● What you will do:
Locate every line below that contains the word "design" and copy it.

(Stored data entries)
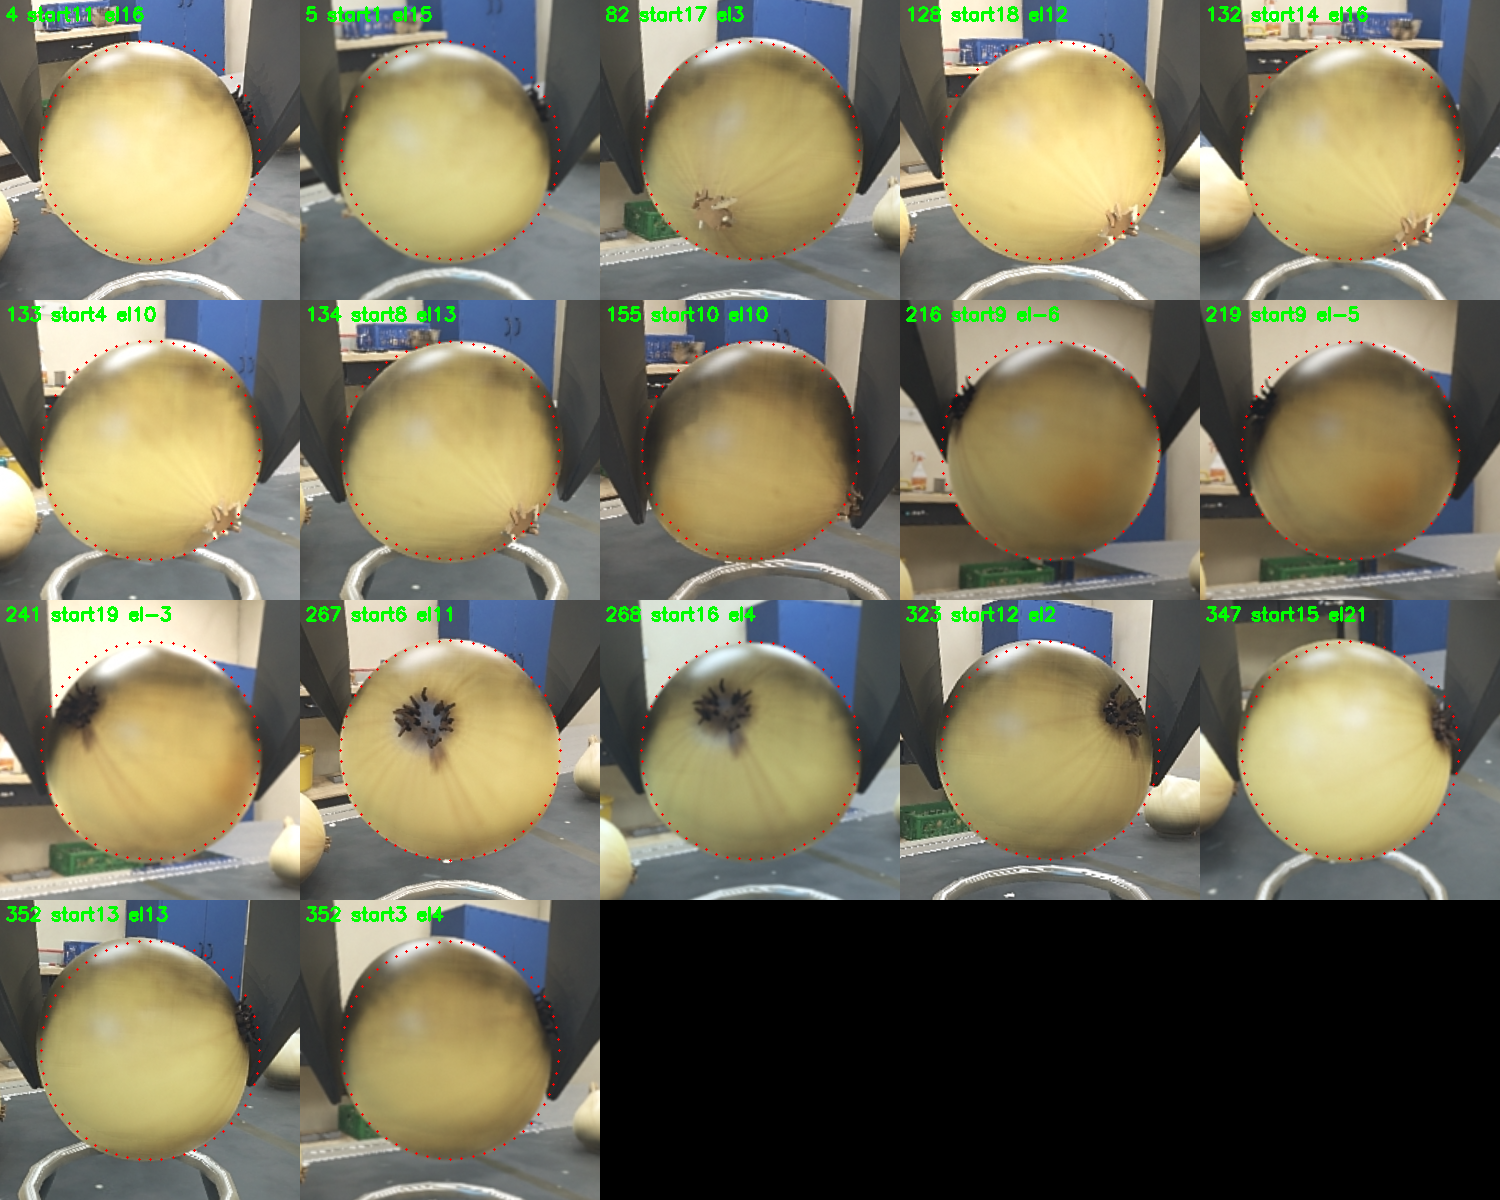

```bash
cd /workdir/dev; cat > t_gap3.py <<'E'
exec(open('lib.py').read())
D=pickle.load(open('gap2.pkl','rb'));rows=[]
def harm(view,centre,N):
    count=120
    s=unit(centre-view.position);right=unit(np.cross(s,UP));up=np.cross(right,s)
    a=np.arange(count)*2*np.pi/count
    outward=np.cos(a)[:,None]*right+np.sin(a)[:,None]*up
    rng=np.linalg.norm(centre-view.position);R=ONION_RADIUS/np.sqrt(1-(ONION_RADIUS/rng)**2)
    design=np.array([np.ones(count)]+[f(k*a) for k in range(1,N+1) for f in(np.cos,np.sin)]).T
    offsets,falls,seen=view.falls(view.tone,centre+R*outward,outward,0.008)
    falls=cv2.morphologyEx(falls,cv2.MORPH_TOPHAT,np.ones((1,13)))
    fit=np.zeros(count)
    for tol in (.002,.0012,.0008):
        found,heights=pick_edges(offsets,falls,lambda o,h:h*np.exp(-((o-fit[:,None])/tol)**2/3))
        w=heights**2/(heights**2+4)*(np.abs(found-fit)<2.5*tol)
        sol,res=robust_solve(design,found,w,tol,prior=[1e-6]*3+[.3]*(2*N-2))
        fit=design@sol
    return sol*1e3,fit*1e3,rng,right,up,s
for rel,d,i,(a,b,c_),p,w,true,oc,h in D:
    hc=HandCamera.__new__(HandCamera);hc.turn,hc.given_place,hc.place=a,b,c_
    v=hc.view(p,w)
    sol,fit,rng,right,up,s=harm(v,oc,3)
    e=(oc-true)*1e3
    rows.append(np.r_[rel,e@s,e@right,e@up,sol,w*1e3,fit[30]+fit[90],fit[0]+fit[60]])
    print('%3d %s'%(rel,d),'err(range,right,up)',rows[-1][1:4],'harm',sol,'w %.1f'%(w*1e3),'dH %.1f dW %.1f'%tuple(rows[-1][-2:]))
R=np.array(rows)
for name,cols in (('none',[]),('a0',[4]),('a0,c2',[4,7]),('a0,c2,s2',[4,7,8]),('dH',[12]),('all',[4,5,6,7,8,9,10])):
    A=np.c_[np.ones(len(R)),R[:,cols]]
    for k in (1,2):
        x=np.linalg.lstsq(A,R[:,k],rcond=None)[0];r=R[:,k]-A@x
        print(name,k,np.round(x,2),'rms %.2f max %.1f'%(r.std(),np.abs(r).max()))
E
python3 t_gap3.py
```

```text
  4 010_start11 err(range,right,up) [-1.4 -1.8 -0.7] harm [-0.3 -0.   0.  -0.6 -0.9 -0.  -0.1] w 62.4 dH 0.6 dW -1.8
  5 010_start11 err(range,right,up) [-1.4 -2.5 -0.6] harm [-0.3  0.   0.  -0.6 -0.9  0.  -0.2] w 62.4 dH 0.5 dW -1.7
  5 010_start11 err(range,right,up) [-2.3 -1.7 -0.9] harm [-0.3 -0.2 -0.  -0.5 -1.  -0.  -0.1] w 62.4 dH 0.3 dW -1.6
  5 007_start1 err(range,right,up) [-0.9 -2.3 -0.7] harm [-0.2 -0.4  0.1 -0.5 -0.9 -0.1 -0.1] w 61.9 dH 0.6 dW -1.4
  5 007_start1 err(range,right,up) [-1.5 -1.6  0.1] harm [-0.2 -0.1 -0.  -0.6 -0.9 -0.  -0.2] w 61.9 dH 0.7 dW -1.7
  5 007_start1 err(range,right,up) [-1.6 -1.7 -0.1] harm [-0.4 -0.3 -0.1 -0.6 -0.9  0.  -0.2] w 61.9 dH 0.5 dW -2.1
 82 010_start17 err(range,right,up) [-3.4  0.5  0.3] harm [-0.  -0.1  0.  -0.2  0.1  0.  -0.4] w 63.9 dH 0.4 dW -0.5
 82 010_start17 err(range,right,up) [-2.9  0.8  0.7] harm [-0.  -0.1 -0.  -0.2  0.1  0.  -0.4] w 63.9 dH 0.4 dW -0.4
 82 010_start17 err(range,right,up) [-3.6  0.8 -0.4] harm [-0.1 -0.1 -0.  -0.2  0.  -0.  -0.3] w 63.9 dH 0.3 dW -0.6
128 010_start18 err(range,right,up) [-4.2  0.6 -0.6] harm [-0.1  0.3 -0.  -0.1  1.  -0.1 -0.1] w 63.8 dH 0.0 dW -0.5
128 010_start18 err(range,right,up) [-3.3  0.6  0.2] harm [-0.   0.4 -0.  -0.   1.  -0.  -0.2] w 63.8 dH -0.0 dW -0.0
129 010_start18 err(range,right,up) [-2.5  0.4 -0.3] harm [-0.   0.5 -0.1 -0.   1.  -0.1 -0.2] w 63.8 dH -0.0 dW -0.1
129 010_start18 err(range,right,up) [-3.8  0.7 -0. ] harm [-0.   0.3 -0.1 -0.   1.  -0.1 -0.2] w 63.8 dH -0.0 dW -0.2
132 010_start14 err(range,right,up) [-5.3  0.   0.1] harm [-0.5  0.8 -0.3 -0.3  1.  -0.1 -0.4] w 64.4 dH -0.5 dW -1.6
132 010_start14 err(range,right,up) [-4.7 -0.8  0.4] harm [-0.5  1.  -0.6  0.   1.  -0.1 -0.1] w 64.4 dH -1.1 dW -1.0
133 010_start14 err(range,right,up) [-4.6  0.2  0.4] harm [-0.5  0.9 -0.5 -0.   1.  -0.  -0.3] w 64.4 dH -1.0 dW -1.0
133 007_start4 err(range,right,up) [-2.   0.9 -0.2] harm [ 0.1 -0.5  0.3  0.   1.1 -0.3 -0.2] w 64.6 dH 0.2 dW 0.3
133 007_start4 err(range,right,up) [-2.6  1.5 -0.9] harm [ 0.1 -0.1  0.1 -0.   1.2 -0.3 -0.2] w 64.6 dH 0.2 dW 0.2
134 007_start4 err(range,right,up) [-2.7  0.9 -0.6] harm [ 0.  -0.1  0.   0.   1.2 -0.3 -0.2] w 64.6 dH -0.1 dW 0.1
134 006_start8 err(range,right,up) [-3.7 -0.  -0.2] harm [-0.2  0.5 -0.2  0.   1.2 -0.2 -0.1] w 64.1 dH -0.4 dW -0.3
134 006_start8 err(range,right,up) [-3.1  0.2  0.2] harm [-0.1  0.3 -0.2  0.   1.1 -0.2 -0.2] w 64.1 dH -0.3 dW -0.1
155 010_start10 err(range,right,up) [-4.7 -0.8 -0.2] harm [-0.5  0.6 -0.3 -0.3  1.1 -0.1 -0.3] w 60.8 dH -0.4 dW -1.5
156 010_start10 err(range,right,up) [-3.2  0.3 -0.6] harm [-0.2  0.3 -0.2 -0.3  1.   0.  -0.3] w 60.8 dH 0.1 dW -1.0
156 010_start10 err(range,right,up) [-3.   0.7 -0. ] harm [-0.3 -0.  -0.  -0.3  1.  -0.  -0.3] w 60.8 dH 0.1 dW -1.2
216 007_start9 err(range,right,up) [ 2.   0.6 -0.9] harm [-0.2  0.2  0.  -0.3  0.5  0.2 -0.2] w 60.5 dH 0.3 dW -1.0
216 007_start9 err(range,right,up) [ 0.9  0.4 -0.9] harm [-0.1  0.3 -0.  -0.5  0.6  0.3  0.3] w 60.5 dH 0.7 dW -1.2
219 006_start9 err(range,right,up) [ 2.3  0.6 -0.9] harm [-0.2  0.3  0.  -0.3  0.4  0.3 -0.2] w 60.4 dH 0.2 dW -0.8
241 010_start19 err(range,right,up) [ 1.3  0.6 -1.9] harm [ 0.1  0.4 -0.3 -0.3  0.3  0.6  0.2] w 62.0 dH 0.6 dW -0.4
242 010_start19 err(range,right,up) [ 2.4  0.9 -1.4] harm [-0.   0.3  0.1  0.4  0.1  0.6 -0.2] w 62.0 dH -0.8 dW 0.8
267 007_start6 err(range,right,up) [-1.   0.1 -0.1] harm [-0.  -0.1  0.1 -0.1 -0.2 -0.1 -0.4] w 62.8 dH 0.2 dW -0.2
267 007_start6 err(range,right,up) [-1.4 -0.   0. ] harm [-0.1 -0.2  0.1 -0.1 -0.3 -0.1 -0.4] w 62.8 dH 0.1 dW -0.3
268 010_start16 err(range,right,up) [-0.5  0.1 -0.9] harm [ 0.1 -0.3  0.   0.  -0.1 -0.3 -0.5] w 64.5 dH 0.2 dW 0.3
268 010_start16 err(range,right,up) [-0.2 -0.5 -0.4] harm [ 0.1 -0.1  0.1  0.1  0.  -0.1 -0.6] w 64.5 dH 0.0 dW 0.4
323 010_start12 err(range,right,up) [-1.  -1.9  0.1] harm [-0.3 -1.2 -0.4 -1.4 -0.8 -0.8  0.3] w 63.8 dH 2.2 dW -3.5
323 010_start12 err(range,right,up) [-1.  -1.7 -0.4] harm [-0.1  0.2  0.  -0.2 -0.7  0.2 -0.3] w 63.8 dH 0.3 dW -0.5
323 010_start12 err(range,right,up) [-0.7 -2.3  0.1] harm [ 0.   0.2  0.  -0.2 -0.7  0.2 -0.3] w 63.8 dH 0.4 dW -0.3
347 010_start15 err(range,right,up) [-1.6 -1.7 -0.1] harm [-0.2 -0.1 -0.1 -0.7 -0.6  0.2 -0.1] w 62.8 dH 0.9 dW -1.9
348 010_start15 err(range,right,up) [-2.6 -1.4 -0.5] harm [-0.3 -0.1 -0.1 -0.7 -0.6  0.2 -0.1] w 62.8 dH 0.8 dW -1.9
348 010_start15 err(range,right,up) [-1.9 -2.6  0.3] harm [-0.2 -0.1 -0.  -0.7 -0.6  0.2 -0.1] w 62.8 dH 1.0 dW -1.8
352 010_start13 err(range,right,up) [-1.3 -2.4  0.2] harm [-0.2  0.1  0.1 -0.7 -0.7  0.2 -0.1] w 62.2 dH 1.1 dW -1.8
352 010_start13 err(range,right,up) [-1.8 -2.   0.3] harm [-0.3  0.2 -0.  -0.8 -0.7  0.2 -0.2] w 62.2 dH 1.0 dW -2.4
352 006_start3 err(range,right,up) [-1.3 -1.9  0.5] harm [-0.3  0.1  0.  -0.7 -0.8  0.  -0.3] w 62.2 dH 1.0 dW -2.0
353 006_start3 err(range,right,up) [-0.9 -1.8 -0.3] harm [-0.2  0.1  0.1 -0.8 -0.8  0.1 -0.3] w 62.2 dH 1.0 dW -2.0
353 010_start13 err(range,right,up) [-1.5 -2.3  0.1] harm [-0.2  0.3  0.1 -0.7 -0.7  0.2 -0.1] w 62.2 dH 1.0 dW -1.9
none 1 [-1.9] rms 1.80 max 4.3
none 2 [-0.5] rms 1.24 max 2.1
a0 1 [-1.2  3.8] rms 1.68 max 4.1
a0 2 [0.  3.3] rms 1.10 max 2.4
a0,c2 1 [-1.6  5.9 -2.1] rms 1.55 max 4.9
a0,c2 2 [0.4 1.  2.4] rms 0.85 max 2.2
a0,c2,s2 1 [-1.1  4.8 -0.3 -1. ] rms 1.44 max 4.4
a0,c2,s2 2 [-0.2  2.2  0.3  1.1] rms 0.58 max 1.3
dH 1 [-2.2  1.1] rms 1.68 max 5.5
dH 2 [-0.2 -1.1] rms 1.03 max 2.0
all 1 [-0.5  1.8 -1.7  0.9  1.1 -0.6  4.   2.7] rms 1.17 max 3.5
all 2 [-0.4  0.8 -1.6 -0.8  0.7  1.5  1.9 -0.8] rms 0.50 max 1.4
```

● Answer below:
    design=np.array([np.ones(count)]+[f(k*a) for k in range(1,N+1) for f in(np.cos,np.sin)]).T
        sol,res=robust_solve(design,found,w,tol,prior=[1e-6]*3+[.3]*(2*N-2))
        fit=design@sol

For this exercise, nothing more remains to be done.